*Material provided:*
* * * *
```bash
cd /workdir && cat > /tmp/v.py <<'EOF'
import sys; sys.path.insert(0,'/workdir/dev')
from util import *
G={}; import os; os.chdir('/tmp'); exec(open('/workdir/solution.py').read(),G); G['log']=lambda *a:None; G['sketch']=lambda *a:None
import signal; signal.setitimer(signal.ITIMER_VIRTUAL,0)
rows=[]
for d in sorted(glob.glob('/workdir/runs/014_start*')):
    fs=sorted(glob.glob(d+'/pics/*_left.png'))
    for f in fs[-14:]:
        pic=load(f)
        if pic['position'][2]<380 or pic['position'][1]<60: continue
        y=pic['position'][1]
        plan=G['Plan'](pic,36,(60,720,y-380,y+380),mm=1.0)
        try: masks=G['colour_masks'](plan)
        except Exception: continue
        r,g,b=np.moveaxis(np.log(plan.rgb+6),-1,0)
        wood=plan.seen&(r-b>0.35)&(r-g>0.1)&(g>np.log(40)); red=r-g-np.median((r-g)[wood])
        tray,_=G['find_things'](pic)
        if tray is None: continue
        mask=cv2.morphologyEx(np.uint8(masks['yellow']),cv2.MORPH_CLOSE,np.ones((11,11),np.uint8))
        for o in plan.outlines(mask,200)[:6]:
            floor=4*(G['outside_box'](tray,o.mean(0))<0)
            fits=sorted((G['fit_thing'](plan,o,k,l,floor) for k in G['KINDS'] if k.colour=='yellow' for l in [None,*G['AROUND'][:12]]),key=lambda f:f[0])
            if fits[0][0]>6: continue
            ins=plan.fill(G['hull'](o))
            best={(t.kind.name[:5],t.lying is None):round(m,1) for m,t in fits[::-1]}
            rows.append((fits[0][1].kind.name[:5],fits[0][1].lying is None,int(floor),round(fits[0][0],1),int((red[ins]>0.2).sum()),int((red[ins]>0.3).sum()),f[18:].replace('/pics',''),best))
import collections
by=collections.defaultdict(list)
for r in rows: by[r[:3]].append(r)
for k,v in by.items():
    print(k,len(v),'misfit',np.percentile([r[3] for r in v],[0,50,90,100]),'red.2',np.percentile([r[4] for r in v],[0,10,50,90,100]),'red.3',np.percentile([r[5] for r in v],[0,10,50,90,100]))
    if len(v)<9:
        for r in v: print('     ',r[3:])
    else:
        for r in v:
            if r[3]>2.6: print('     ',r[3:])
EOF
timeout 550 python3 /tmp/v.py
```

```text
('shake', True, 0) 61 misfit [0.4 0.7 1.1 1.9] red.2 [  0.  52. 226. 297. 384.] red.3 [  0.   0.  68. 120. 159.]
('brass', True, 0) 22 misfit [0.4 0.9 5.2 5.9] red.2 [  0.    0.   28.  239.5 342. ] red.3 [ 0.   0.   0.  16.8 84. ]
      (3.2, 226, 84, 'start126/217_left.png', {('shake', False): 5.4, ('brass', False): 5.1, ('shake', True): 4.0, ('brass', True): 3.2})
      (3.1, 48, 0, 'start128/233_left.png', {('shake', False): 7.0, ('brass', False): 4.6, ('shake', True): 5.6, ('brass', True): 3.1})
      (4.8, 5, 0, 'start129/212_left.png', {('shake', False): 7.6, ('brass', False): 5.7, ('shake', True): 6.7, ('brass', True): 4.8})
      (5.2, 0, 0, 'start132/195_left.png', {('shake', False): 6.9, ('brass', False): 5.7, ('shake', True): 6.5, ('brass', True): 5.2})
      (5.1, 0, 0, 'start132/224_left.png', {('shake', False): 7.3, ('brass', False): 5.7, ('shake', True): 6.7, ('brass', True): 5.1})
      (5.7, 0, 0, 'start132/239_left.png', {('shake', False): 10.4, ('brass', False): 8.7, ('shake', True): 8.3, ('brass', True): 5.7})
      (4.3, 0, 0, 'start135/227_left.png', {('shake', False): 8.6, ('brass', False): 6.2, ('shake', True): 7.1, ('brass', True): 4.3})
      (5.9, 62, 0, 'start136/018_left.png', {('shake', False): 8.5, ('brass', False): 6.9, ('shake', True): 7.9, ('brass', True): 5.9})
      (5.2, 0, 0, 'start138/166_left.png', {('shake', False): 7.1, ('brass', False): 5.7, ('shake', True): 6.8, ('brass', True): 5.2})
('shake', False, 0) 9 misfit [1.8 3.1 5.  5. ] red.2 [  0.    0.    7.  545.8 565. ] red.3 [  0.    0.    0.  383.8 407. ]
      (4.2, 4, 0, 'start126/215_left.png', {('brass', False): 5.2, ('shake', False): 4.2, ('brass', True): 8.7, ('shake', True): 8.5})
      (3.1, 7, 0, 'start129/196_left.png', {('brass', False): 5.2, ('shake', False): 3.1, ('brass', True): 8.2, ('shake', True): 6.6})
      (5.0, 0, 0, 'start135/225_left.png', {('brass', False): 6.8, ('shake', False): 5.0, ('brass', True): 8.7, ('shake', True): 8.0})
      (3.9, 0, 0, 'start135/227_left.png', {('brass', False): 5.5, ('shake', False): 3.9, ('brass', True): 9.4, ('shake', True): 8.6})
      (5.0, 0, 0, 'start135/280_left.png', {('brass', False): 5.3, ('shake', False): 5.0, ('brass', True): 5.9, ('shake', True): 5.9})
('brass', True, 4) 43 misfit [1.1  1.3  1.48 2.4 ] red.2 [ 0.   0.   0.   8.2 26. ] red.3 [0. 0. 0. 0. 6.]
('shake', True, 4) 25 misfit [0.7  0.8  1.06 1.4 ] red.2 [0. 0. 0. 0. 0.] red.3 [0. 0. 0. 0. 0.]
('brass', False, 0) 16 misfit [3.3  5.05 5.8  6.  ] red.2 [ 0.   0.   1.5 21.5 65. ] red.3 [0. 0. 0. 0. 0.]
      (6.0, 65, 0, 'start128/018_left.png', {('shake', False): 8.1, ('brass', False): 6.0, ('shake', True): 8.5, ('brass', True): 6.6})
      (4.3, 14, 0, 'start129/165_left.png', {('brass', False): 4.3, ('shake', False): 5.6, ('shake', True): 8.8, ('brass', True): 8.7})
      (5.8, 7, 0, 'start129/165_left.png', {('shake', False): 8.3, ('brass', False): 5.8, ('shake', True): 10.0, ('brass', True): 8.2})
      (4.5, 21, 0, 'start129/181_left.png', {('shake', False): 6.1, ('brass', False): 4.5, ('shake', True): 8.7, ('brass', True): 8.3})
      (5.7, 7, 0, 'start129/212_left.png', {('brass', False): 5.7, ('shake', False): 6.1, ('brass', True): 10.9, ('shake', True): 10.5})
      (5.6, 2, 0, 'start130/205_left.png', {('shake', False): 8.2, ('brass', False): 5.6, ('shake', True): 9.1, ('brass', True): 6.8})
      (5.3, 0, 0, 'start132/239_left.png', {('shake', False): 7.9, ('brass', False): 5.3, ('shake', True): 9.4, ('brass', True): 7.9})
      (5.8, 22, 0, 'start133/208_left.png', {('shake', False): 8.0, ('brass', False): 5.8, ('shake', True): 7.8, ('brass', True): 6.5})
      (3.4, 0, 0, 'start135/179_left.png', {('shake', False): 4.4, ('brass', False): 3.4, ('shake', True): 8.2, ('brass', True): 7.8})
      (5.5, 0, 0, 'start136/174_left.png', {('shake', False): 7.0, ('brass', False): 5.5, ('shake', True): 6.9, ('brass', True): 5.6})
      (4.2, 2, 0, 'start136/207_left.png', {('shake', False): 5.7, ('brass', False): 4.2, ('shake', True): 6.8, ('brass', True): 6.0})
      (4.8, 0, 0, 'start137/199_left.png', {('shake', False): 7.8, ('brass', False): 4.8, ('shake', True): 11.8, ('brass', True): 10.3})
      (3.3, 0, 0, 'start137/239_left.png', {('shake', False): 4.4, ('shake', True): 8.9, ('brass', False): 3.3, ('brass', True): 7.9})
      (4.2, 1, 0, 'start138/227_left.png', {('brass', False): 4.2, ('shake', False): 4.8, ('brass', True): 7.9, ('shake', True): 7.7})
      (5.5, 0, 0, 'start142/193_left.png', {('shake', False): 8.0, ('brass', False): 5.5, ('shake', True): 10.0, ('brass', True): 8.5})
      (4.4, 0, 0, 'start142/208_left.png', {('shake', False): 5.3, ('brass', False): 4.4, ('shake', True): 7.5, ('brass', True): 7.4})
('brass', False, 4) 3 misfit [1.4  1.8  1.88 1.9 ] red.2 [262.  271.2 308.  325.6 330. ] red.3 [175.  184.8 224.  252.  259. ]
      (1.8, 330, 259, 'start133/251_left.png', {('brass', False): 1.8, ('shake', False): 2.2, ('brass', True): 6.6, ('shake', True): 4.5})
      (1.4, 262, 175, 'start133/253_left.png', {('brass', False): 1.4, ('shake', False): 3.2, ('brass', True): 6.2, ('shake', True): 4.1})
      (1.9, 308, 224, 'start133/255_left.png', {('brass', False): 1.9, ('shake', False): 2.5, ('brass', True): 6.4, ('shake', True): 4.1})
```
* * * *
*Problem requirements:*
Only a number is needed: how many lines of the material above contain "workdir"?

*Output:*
4